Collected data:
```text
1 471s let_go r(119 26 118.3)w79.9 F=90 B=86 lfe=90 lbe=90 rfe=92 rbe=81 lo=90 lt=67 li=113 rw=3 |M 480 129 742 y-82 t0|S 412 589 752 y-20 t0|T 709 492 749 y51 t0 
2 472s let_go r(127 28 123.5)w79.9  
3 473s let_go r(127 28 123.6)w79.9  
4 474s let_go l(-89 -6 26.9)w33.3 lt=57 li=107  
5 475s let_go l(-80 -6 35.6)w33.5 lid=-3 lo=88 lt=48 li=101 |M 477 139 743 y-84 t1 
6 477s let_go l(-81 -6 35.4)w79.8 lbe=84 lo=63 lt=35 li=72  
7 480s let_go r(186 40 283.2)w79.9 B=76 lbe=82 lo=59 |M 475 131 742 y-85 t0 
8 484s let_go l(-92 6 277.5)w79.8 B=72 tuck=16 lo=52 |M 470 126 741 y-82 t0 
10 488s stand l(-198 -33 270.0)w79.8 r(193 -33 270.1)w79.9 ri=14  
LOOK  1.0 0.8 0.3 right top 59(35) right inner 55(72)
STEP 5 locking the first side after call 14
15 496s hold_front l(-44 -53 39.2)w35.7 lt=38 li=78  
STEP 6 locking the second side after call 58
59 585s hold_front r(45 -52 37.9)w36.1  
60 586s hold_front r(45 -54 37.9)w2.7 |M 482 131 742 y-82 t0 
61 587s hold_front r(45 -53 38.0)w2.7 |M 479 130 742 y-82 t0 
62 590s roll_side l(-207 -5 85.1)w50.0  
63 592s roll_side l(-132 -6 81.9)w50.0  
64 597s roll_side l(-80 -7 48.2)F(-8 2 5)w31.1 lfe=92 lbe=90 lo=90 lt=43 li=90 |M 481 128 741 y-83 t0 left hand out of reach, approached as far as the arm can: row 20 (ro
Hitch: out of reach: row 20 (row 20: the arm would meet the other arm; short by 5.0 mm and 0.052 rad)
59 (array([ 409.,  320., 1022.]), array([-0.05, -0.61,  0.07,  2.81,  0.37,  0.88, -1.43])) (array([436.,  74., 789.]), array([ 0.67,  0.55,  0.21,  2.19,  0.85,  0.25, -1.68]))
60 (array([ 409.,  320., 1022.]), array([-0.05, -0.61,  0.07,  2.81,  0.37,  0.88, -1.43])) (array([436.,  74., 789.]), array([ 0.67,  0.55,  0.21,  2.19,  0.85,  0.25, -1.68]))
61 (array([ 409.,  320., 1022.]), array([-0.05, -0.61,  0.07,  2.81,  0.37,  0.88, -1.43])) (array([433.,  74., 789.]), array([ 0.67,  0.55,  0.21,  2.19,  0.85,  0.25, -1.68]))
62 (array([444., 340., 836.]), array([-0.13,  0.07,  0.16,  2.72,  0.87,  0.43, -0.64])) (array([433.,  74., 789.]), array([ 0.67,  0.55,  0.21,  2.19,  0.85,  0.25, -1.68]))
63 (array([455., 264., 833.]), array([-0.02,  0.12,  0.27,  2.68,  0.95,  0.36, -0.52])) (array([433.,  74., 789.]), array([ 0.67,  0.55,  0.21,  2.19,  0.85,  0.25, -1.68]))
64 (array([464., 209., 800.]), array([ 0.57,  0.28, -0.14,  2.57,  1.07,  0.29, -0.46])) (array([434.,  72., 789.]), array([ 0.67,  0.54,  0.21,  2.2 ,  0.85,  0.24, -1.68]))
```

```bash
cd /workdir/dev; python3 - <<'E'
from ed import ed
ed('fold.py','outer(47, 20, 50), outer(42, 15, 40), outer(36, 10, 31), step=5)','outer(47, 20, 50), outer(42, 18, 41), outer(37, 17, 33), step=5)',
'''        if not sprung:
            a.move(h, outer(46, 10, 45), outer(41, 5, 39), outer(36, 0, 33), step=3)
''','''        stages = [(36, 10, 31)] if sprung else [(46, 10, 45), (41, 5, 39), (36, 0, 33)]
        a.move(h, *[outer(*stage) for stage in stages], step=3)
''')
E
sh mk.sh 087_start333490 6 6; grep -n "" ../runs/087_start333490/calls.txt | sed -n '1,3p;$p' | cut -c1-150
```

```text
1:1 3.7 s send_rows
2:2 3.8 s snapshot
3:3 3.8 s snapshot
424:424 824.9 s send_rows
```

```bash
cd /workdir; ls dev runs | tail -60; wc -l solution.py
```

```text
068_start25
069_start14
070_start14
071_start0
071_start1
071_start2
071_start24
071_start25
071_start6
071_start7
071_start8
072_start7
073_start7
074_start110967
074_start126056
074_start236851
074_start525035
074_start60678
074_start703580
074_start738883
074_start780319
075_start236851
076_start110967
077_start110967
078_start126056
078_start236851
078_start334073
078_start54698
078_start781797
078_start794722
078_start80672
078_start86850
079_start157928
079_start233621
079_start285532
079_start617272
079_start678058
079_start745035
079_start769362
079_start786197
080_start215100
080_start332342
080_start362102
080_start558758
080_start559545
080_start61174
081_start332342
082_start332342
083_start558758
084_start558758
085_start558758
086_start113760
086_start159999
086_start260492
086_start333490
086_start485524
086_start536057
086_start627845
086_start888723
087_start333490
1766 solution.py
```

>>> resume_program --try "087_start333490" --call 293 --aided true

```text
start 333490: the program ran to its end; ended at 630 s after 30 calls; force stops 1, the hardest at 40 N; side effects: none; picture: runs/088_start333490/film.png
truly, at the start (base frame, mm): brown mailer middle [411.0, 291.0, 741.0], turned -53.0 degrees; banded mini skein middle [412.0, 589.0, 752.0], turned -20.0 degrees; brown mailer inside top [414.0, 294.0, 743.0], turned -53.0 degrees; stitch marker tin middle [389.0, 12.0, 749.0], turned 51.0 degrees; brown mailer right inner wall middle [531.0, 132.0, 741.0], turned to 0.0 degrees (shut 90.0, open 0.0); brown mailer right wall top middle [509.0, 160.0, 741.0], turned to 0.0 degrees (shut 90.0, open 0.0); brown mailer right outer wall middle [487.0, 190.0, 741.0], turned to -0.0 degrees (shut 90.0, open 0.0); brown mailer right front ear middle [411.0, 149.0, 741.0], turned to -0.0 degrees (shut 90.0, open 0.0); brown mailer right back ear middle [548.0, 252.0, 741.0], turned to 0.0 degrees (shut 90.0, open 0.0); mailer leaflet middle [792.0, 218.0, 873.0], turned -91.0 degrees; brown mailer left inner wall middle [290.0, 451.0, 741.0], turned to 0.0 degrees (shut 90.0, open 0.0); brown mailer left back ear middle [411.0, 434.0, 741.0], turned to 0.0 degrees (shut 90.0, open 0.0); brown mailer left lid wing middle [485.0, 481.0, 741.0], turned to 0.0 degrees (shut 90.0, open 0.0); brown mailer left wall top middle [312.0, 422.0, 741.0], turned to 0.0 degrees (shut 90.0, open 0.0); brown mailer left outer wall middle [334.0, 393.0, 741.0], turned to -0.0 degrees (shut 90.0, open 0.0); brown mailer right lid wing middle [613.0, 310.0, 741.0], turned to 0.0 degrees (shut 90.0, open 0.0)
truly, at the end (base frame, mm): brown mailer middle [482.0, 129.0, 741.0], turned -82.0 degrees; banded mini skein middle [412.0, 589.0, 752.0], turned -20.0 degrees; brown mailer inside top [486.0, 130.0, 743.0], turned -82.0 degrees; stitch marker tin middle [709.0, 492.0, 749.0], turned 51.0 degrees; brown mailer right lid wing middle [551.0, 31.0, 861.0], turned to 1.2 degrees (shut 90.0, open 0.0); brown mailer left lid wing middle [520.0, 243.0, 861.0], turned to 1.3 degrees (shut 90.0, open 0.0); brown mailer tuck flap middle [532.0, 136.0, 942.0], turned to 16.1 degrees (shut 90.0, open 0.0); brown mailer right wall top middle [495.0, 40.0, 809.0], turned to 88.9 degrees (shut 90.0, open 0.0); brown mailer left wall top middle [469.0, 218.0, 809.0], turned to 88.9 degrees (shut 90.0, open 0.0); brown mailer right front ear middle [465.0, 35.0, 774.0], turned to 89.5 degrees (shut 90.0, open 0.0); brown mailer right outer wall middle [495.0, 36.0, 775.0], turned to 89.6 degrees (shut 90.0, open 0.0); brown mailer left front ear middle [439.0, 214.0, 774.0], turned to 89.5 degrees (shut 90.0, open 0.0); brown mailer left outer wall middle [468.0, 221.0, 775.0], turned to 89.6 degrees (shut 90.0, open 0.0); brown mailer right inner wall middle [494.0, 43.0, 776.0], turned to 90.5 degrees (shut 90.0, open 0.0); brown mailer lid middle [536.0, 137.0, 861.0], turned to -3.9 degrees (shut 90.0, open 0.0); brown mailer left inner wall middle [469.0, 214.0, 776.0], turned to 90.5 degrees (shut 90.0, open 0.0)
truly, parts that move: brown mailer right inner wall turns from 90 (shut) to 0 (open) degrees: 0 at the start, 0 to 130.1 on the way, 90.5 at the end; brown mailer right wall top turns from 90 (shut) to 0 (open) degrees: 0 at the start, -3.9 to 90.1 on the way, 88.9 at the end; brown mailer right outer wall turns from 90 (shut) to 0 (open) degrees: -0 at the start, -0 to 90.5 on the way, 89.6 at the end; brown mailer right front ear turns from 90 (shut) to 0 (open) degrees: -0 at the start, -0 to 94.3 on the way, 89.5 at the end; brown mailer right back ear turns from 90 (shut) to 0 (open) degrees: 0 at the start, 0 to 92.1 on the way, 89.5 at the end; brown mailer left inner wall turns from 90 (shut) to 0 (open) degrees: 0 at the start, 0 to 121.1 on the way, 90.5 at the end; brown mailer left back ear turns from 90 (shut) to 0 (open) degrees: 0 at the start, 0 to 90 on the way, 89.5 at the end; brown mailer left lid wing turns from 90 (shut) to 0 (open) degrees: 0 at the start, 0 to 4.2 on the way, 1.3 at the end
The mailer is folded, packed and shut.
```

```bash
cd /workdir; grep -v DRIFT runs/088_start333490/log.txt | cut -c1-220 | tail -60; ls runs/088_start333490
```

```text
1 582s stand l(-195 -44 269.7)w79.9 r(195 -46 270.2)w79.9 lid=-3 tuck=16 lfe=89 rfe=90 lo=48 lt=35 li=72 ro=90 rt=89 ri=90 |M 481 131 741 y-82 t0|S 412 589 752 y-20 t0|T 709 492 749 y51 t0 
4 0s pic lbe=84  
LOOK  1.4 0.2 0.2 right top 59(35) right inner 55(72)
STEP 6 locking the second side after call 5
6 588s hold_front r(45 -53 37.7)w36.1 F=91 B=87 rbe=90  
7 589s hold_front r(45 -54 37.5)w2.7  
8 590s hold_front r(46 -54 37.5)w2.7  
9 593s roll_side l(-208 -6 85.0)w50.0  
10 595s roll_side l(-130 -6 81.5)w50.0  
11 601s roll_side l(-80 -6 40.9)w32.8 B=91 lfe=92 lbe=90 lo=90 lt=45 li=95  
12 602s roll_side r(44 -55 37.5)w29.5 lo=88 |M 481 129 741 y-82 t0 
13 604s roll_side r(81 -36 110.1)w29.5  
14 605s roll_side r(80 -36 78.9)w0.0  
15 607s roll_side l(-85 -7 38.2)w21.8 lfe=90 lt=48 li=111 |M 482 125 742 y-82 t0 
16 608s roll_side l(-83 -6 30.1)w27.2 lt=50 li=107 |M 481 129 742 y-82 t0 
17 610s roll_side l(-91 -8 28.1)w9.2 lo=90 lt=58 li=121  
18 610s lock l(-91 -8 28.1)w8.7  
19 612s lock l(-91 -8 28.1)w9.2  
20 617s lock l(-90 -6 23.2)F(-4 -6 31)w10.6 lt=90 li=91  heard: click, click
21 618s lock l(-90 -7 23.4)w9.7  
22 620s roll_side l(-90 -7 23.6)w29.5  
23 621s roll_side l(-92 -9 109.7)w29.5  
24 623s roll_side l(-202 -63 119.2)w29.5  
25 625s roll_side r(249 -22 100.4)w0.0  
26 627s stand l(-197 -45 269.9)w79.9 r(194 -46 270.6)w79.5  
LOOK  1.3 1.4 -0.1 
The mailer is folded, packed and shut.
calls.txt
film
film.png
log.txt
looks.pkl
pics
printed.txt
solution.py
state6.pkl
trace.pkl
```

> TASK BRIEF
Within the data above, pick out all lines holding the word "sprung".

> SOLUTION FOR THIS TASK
'''        if not sprung:
''','''        stages = [(36, 10, 31)] if sprung else [(46, 10, 45), (41, 5, 39), (36, 0, 33)]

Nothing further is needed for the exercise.